Dr. Maus: We can't draw strong conclusions on the exact kinetics because each patient had surgery only once, so it gave us just a snapshot in these seven different patients. But with that snapshot, coupled with the data that we have from how long the CAR T cells were in the blood, it seems that the T cells were at the highest levels in the brain tumor anywhere from six days to two weeks after infusion, and were barely detectable after two months.

MDLinx: Is that long enough to provide a meaningful effect?

Dr. Maus: Well, nobody knows. We know that in leukemia, having T cells stay longer is a good thing in terms of having durable remission. What we saw in the brain tumors was that some of the patients had decreased expression of the EGFRvIII target, which indicates some direct anti-target activity. In those cases, you could say that the CAR T cells did the job they were trained for.

But sometimes you need to have the T cells continue to do that job longer and deeper. For instance, we had one patient where we couldn't really find the CAR T cells in the brain tumor even though the surgery was done only a month afterward. The CAR T cells were at a very low level in the blood of that patient, too. We presume that the CAR T cells have to get to a certain level in the blood before they can get to the brain in substantial numbers, and only when they get into the brain tumor can they proliferate in response.

As for the participants in this trial, we do have a patient who is still alive for close to two years now, which is unusual for glioblastoma and particularly for patients like her.

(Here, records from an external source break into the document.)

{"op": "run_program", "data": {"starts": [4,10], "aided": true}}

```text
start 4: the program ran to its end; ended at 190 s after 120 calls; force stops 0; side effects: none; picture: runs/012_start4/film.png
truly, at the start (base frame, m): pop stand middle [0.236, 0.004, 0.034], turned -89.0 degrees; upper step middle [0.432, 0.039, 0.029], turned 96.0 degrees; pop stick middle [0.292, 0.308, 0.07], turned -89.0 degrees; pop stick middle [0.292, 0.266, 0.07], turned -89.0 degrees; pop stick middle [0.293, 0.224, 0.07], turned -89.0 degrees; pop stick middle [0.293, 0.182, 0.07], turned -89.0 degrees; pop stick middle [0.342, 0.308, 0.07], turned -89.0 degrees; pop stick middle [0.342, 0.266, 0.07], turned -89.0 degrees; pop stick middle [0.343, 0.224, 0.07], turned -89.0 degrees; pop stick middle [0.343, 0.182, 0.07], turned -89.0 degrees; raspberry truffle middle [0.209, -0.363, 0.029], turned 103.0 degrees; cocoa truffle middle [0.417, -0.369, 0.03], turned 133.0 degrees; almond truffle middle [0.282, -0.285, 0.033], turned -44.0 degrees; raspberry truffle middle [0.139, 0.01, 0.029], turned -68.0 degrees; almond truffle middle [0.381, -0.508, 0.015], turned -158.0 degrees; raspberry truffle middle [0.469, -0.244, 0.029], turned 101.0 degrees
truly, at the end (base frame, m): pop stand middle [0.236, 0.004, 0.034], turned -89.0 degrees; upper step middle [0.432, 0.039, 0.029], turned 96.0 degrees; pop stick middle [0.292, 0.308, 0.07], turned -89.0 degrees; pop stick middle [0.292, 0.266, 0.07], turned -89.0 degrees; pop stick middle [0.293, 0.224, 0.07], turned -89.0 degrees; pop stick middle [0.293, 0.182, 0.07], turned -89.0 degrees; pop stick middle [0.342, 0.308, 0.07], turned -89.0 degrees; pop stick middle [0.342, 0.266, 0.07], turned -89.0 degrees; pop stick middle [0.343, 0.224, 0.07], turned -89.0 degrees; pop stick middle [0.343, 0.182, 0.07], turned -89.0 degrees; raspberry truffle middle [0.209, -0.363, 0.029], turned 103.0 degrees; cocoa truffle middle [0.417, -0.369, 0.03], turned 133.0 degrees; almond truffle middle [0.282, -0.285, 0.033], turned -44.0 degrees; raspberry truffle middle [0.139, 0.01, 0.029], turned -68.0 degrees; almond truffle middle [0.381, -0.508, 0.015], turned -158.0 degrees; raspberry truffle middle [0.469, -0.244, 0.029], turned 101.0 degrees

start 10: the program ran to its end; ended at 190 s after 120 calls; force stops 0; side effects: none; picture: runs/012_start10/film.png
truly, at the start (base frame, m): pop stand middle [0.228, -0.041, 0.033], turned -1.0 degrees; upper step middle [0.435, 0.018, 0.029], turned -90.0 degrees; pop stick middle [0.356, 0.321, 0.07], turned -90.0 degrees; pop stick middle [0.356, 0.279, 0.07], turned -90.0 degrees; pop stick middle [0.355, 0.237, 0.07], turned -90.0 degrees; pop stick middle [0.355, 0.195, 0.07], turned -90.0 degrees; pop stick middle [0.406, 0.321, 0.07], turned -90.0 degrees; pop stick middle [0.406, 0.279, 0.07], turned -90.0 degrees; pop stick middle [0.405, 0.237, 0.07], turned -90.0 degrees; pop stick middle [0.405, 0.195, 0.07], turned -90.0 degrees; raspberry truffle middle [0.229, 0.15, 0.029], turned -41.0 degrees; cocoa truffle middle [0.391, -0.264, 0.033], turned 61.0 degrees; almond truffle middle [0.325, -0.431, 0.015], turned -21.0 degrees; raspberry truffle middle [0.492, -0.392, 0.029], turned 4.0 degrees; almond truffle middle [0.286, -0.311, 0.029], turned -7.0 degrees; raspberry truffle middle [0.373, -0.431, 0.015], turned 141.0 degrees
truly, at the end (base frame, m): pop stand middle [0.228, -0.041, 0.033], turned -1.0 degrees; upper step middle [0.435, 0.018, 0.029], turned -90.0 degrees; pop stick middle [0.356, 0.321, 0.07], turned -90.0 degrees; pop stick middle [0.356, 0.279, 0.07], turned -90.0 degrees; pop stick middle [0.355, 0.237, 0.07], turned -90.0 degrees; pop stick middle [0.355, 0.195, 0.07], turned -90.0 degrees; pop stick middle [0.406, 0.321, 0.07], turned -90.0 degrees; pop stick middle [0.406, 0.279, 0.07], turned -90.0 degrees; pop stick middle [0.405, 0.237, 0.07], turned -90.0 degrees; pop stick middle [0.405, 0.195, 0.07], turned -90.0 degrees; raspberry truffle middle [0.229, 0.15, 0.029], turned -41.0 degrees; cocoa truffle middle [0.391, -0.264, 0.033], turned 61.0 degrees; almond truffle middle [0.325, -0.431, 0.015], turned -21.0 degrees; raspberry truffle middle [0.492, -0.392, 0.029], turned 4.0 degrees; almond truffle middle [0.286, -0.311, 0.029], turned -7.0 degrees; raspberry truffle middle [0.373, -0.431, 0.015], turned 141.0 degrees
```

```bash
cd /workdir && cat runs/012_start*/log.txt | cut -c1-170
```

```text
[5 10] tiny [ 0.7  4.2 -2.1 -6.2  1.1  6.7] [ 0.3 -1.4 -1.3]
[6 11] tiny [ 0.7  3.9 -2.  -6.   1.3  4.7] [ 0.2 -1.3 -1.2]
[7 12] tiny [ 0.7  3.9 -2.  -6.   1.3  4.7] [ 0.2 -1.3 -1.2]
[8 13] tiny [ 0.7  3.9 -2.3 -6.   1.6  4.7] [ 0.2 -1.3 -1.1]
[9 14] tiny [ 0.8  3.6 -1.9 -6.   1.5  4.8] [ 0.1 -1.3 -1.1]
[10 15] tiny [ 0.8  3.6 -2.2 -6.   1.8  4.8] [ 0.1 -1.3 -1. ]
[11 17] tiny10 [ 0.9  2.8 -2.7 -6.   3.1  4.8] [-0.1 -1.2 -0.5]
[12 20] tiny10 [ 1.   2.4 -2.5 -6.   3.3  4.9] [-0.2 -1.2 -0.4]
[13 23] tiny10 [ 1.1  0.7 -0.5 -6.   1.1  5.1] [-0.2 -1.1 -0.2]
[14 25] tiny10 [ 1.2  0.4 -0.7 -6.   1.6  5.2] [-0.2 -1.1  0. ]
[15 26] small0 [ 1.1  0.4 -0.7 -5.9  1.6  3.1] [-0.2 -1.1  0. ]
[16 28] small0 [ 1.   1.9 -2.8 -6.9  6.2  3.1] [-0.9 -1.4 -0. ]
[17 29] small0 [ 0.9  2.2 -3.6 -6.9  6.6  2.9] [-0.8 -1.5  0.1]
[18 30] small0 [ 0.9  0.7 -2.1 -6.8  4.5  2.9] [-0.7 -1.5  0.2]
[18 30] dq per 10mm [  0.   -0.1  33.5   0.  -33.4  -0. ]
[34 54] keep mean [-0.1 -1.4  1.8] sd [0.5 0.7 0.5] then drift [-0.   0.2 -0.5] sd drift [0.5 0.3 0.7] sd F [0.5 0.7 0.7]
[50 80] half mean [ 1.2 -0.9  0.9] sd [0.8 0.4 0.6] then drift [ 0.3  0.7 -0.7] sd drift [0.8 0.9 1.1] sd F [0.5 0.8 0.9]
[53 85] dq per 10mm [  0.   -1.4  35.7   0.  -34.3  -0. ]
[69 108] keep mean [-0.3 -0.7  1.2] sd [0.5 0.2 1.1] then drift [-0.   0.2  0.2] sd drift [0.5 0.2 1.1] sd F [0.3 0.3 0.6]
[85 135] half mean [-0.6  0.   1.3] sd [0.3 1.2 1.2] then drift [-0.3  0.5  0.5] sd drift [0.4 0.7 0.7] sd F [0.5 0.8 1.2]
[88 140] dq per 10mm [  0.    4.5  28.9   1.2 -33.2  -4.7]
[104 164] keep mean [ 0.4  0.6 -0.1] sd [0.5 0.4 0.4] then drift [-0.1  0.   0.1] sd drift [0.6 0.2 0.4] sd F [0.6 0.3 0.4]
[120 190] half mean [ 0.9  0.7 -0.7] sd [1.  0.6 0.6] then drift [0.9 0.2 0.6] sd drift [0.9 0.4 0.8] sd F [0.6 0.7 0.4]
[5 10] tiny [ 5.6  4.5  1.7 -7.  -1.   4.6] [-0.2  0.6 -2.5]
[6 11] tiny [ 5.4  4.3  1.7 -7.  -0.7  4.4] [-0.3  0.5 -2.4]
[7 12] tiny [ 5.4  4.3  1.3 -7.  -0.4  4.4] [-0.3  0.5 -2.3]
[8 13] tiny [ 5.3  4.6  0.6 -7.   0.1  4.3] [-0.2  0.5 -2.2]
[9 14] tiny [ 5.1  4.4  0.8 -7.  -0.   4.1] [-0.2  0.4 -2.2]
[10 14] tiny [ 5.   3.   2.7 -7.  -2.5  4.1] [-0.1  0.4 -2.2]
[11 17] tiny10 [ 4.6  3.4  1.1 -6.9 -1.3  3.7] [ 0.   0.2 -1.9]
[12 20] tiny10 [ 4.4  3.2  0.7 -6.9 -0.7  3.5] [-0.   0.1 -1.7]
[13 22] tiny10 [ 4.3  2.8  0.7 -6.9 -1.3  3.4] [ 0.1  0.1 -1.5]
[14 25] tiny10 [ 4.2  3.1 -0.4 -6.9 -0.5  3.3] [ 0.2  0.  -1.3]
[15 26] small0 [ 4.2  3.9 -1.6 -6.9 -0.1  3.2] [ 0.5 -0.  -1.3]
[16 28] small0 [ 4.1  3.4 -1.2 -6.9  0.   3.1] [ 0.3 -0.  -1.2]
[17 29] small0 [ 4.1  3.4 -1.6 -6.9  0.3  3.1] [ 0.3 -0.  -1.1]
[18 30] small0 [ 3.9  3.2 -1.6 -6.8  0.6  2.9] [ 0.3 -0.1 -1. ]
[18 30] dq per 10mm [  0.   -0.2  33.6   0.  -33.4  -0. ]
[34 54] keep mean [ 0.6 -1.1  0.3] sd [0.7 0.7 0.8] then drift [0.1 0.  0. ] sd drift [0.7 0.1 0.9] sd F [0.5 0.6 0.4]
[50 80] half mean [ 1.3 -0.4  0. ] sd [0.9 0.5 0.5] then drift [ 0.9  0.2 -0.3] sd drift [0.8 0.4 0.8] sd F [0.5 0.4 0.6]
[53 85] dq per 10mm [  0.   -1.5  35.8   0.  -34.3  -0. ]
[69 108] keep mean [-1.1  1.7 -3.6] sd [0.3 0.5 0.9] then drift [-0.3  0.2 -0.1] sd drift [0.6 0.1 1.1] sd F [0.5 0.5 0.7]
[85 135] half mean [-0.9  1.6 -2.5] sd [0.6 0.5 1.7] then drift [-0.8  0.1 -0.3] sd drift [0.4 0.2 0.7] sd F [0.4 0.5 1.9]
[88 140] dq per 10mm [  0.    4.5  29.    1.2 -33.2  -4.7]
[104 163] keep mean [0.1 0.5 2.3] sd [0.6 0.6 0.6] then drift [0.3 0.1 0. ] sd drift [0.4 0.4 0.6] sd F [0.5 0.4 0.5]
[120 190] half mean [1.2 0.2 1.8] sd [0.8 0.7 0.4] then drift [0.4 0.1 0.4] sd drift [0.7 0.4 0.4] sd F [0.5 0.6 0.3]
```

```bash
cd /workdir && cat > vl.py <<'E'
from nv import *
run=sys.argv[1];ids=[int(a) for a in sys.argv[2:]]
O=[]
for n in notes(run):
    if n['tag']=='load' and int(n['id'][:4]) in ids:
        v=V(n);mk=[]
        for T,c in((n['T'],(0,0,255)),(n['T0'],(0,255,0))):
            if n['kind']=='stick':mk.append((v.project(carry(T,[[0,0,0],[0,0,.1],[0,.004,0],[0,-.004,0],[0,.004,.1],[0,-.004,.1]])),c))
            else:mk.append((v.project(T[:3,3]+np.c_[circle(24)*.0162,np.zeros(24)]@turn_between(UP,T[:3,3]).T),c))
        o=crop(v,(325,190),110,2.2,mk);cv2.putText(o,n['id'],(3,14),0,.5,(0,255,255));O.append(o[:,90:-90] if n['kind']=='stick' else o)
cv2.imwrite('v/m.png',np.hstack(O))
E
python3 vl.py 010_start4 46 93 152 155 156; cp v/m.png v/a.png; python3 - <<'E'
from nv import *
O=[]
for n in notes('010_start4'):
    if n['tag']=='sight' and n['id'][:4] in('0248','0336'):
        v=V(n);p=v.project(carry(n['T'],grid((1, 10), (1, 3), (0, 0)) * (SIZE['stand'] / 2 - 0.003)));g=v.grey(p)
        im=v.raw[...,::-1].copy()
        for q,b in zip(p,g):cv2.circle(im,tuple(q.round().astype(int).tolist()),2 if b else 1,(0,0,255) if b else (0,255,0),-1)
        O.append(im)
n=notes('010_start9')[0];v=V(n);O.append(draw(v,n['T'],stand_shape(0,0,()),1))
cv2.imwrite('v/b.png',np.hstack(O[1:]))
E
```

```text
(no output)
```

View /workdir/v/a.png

MDLinx: What were the other results?

Dr. Maus: One of the challenges with assessment is that we follow brain tumor by MRI. On MRI, inflammation and immune reactions look very similar to tumor, so it's very difficult to know exactly how much is tumor and how much is inflammation from immune therapy. So we learned a little bit about the imaging changes that can occur with these CAR T cells.

In terms of other results, we found that the tumor adapted to the CAR T cells. The CAR T cells lost the EGFRvIII target that they were going after, which indicates activity against the tumor, but the tumor also mounted an immunosuppressive response. Tumors that didn't have high levels of immune checkpoints all of sudden had high levels of immune checkpoints, and started making the proteins that turn off T cells. So it seems that the tumors didn't just sit idly by while this immune cell infiltrate was happening; they actually responded to it.

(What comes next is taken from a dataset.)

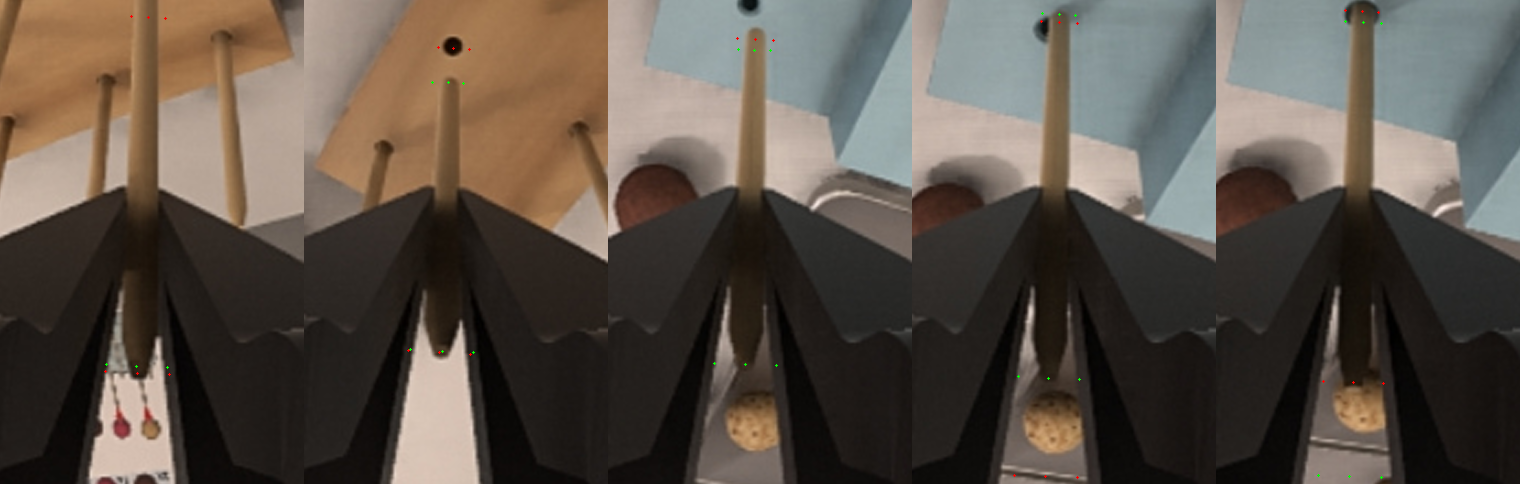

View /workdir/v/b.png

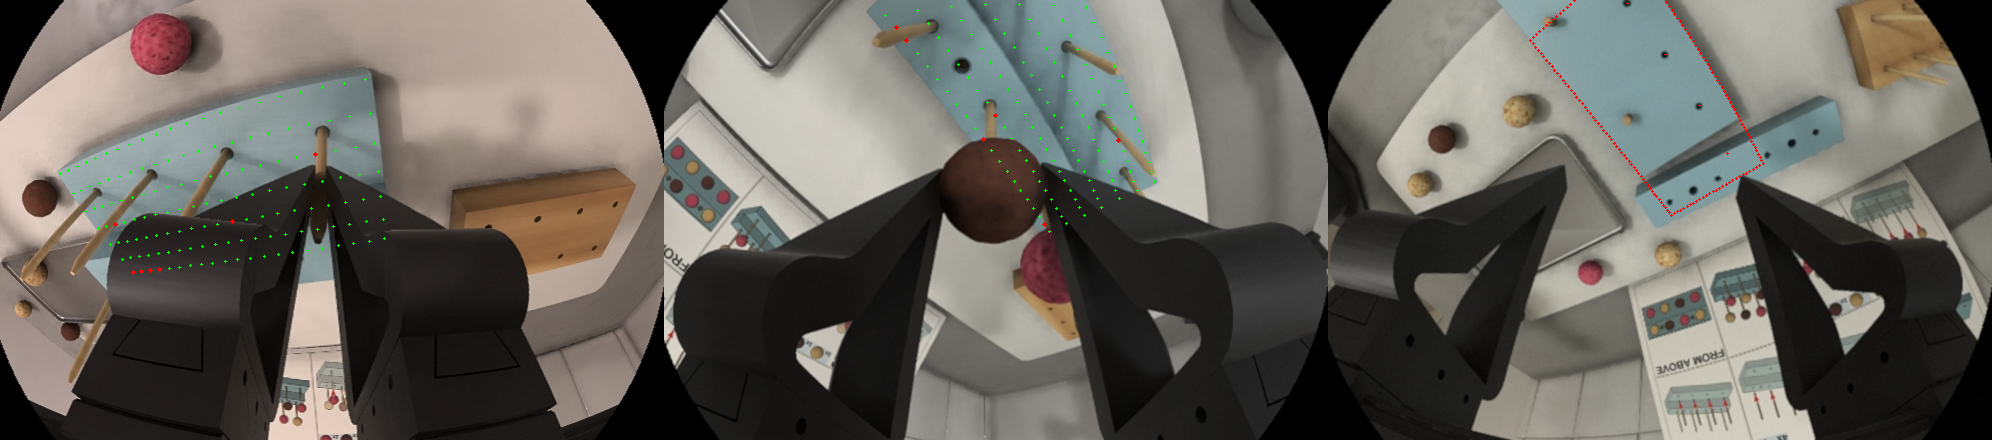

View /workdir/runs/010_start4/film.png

MDLinx: Was that response expected?

Dr. Maus: Not really; at least I didn't expect it. I don't think it had ever been shown before with CAR T cells in solid tumors, or in any other kind of tumor.

MDLinx: What do you think could be done to overcome that immune response?

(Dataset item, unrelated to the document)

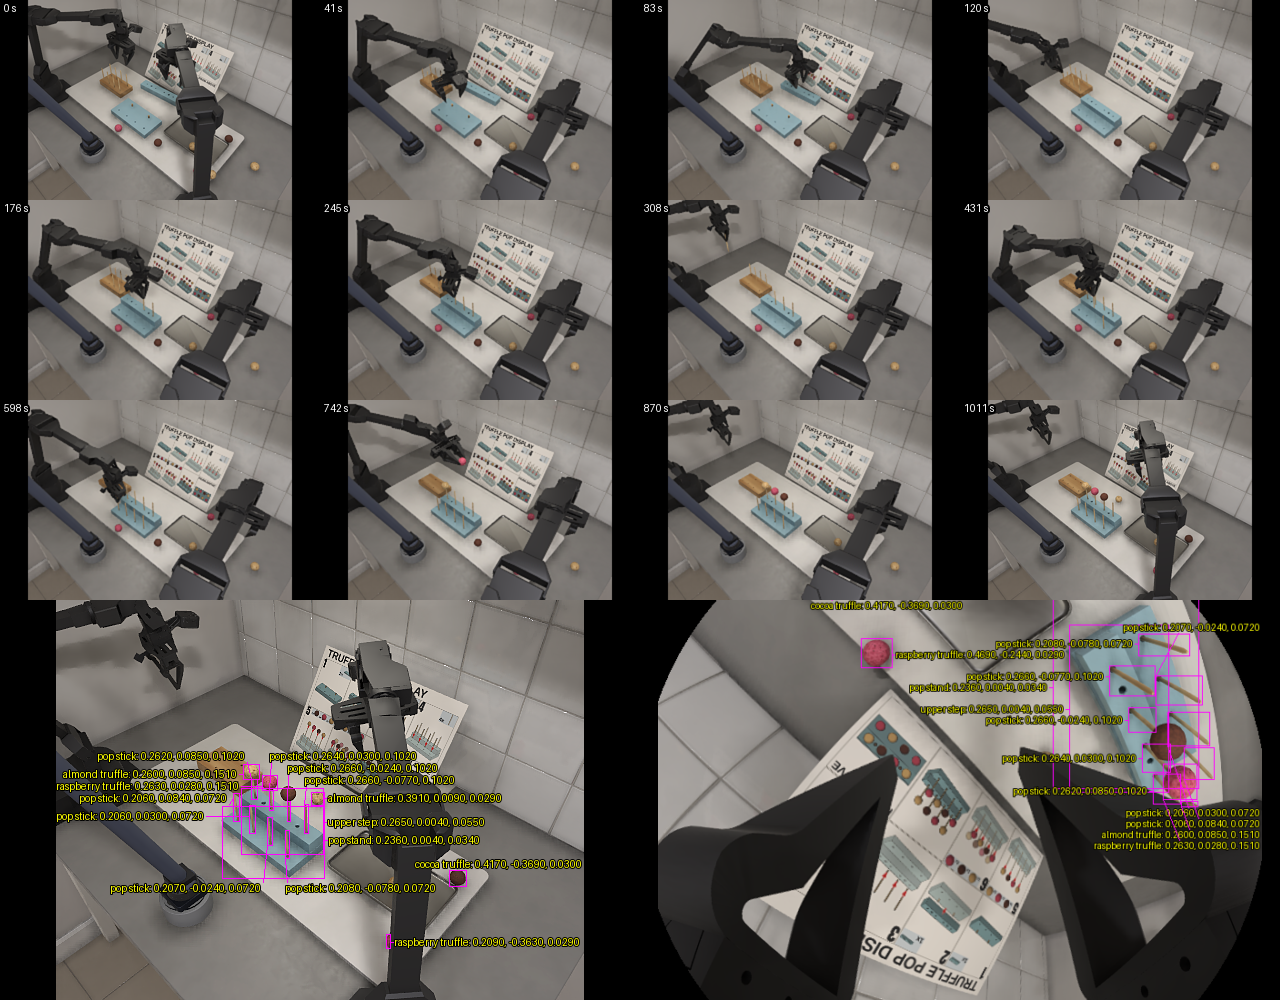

Dr. Maus: A couple of things. There are now a lot of checkpoint blockade antibodies like anti-PD1 and anti-PDL1 that specifically address this immunosuppressive environment that's present in tumors. Also, as I said, we were fairly conservative in giving only one dose but one could consider giving more doses, and giving it in combination with checkpoint blockade antibodies to change that immunosuppressive environment. One could also potentially administer the CAR T cells directly into the tumor itself so that we could get higher numbers into the tumors.

Even though the T cells were able to get into the tumor, what we don't know is how many you need to be there in order to have a potent antitumor effect.

MDLinx: What's the next step in this line of research?

Dr. Maus: This study was done at the University of Pennsylvania. I've since moved to Massachusetts General Hospital. In my laboratory now, we're going back to the bench. We're going to design CAR T cells that are resistant to this immunosuppressive environment and that can address some of the antigen escapes. We're making CAR T cells that will target two antigens on glioblastoma instead of just one, and we're modeling the effect of the immunosuppressive Treg cells on CAR T cells directed to glioblastoma.

About Dr. Maus: Marcela Maus, MD, PhD, is an Assistant Professor of Medicine at Harvard Medical School and Director of Cellular Immunotherapy at Massachusetts General Hospital Cancer Center, in Boston, MA.

This study was supported by an alliance between the University of Pennsylvania and Novartis for the development of CAR T cells for cancer.